Earnings season is starting up, and over the next few weeks hundreds of firms will begin reporting their quarterly results. One of the keys to making smart decisions during this time of year is to prepare for the report before companies begin announcing results. That way, you’ll be less likely to make any knee-jerk reactions.

Cenovus Energy Inc. (TSX: CVE)(NYSE: CVE) is one of the first out of the gate. The energy giant is one of the biggest players in the oil sands, where high energy prices have made it profitable to recover crude from the thick, tar-link bitumen underneath Alberta. However, the recent market turmoil puts many of those projects in jeopardy.

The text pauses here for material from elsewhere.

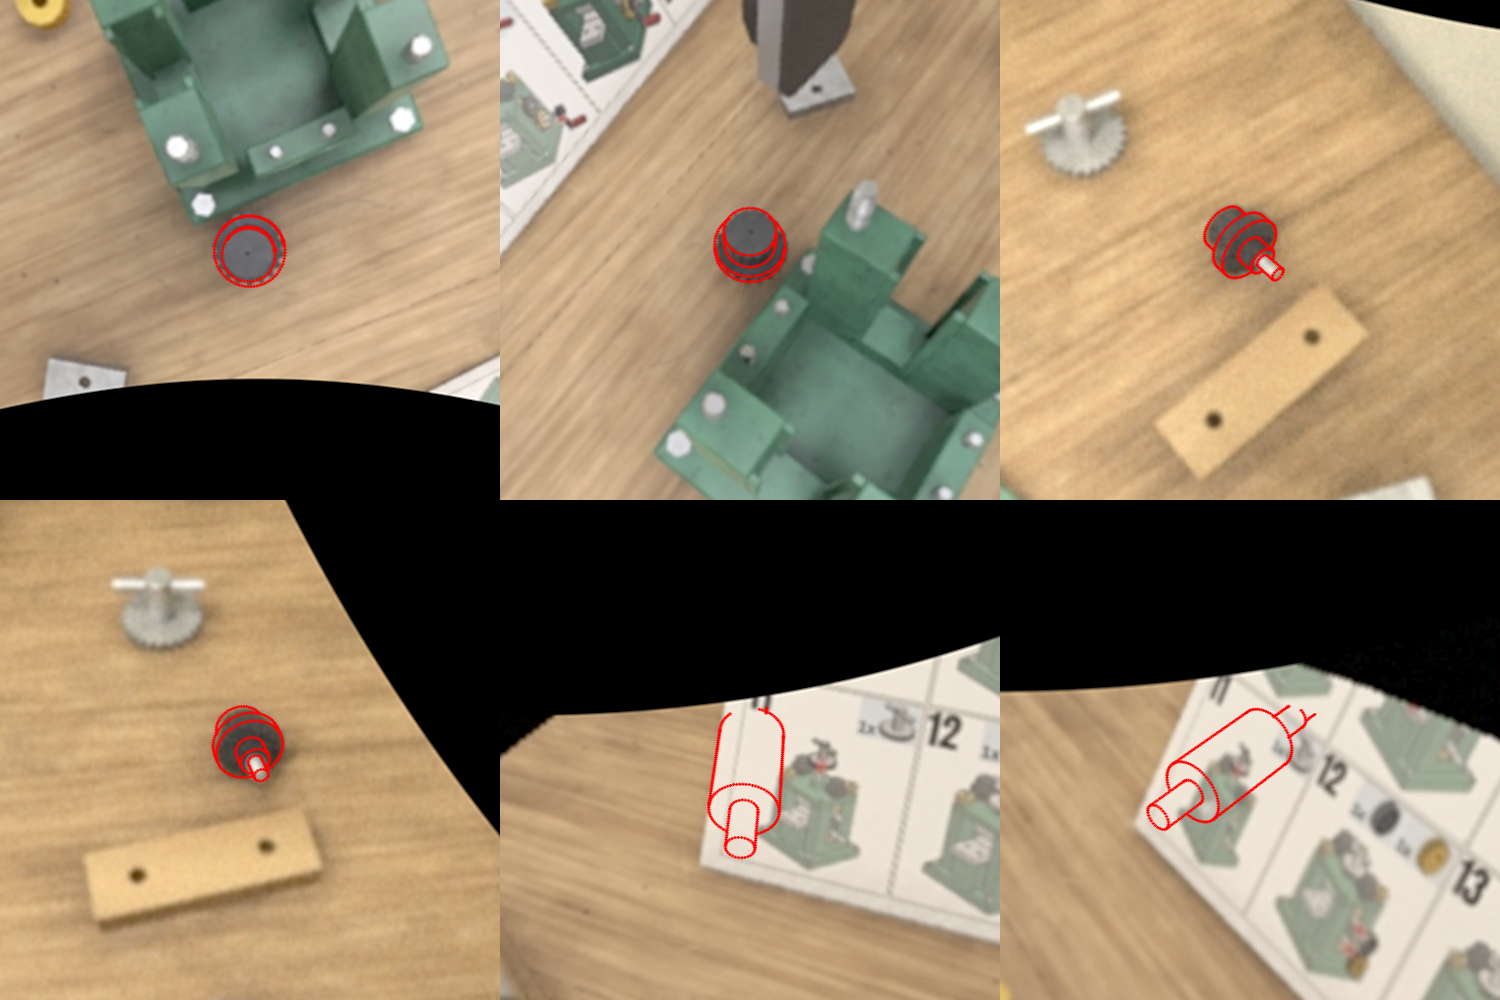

Let’s take a quick peek at what’s been happening with Cenovus over the past quarter and what we’re likely to see in it reports on Thursday.

Stats on Cenovus

Analyst EPS Estimate

$0.42

Year-Ago EPS

$0.41

Revenue Estimate

$4.63B

Change from Year-Ago Revenue

-8.80%

Earnings Beats in Past 4 Quarters

2

Source: Yahoo! Finance.

Will Cenovus be able to deliver this quarter?

Nothing is going right in the Alberta oil patch. Weaker energy prices have absolutely hammered producers. Continued delays of the TransCanada Keystone XL pipeline have also resulted in lower bitumen prices relative to other crude blends.

This has taken the bid out from underneath Cenovus shares. Since September, the stock has been off more than 25%. Bay Street is also pulling back on their profit projections, taking $0.06 off from the consensus earnings estimate for the fourth quarter.

While Cenovus may be earning less on every barrel it produces, the firm is looking for ways to maintain  margins by cutting costs. Over the past few years, management has been relying on rail to ship their production to buyers — an expensive method of transporting oil products.

Cenovus has been experimenting with methods to recover condensate, an expensive hydrocarbon used to thin bitumen, before shipping it in railcars. If the company can pull this off, Cenovus could significantly cut the cost of moving crude by rail. Perhaps in time, rail could even achieve cost parity with pipelines.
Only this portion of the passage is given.